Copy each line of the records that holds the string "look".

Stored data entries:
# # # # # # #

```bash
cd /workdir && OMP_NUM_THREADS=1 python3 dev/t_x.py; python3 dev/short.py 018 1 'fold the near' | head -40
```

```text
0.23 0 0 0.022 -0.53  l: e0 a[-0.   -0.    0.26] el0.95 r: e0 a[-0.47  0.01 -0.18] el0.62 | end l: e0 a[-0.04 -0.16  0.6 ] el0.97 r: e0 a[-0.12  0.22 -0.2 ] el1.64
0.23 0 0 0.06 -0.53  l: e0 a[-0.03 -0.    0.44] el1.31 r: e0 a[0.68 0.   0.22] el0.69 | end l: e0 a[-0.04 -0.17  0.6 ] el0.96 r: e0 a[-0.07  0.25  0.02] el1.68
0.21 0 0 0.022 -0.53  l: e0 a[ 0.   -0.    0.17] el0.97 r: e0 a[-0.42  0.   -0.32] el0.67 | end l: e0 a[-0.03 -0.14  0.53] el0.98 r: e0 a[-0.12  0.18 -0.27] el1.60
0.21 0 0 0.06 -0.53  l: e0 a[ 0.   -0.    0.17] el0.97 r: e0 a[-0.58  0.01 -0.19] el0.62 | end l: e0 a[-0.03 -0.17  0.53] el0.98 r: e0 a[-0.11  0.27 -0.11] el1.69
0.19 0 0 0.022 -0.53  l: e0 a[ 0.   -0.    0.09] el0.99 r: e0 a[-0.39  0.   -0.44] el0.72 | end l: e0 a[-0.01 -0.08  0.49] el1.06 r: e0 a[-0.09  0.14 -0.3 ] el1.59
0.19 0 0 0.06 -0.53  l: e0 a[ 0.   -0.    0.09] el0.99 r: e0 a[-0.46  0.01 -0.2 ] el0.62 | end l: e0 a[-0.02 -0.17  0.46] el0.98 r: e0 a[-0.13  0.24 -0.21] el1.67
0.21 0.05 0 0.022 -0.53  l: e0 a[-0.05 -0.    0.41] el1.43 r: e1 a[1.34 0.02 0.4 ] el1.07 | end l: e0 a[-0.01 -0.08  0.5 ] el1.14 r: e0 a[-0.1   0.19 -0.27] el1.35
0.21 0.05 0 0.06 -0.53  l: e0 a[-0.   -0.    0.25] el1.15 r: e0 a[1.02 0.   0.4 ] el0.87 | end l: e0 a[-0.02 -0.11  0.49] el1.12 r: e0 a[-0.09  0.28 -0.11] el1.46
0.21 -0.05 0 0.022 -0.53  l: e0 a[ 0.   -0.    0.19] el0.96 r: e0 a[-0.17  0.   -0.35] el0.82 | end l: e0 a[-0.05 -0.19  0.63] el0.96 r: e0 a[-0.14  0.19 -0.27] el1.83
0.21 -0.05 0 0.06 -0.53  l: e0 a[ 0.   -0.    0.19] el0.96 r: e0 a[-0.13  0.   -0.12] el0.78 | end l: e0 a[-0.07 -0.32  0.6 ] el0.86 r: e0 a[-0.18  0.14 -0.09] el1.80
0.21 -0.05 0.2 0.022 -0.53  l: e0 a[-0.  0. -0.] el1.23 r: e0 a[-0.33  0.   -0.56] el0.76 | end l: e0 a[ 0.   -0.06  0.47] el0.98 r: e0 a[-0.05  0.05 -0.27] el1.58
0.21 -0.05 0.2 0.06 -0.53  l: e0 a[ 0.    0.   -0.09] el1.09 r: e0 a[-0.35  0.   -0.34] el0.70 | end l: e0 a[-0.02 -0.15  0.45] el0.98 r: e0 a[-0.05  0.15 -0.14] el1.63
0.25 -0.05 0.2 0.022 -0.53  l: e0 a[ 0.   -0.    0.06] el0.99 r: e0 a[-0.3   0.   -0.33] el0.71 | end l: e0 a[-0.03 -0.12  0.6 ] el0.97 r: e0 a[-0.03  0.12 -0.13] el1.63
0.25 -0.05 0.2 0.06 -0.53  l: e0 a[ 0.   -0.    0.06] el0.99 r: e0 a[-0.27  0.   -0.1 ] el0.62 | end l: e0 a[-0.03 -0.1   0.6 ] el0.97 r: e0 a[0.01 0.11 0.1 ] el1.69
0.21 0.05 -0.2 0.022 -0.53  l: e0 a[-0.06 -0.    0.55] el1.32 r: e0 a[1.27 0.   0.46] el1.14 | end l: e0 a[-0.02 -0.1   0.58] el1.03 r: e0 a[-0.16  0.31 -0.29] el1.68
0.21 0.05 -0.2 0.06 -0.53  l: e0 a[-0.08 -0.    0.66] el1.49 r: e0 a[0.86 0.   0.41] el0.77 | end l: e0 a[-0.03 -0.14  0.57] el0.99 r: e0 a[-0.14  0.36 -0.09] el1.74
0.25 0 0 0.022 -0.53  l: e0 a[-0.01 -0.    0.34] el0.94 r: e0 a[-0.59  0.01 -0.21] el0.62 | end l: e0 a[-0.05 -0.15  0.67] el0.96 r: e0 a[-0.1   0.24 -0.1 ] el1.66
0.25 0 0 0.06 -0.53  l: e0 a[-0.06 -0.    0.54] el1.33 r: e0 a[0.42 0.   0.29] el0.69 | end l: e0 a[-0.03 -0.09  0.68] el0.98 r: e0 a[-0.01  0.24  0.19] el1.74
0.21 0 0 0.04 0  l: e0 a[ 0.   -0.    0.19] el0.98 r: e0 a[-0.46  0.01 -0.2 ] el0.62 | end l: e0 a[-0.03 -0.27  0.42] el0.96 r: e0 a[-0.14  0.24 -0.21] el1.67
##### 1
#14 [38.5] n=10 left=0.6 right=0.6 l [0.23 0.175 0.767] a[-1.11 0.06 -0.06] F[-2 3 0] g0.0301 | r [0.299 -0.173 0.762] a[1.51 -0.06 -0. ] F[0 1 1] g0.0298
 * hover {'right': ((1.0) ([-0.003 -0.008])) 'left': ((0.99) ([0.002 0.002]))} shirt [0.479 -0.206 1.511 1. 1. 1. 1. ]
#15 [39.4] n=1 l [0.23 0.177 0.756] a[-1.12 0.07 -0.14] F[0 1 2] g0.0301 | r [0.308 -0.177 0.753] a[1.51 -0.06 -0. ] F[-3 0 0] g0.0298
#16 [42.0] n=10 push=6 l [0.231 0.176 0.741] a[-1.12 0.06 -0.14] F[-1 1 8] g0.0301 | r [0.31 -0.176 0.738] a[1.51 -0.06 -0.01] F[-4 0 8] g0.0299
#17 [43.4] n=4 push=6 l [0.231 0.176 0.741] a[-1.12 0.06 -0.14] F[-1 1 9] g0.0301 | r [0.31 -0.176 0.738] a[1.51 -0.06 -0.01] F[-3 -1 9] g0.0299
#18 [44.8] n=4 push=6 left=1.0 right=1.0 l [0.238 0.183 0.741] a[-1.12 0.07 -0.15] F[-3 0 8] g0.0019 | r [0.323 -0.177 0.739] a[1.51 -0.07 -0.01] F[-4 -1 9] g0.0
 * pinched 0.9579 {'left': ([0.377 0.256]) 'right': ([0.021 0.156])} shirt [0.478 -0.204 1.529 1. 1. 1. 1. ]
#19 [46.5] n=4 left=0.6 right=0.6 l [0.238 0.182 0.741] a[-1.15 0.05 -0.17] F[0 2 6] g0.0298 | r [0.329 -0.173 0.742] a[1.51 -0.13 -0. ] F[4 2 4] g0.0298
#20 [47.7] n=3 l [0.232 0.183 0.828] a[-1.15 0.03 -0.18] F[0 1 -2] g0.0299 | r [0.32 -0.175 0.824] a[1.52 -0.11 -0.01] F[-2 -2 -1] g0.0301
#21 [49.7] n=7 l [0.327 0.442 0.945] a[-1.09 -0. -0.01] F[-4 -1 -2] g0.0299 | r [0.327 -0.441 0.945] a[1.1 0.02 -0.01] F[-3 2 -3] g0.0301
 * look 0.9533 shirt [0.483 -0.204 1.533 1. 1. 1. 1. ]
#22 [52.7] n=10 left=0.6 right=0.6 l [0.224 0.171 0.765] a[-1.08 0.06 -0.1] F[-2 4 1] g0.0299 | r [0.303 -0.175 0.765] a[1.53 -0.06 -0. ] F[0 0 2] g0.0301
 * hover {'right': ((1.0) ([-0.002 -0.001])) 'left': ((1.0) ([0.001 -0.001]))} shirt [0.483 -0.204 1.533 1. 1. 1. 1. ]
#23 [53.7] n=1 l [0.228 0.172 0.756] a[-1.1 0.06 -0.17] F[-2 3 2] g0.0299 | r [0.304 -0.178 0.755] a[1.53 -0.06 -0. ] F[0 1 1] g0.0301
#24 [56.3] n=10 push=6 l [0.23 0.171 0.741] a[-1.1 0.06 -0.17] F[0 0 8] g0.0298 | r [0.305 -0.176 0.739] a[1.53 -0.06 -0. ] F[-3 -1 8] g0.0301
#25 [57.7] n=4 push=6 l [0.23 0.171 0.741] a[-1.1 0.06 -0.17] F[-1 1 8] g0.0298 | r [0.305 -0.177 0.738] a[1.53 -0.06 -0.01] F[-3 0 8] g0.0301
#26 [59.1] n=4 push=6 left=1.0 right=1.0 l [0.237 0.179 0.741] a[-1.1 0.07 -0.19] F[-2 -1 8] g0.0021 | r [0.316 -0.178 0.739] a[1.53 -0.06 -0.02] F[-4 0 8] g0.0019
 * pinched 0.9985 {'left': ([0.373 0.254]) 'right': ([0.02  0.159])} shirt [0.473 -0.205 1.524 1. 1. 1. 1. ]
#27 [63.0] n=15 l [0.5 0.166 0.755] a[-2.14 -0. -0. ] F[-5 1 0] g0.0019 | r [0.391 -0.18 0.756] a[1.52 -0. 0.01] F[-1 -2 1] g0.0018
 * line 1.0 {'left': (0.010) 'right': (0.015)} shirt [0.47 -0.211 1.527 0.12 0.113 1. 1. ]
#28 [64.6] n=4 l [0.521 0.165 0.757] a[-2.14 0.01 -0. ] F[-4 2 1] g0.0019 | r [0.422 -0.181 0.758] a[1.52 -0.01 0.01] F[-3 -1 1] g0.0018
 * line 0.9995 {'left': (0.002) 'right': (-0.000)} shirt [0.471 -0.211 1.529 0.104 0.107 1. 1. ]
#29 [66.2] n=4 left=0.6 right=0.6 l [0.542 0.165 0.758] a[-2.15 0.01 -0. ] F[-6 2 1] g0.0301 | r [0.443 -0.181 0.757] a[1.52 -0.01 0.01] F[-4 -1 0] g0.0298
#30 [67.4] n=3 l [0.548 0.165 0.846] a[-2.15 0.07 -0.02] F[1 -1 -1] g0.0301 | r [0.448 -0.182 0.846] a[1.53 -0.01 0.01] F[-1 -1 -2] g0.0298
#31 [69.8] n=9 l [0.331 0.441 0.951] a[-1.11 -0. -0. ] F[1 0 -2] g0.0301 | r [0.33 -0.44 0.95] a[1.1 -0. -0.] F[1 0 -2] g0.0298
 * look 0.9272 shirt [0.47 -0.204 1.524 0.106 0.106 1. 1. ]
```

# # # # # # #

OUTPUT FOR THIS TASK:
 * look 0.9533 shirt [0.483 -0.204 1.533 1. 1. 1. 1. ]
 * look 0.9272 shirt [0.47 -0.204 1.524 0.106 0.106 1. 1. ]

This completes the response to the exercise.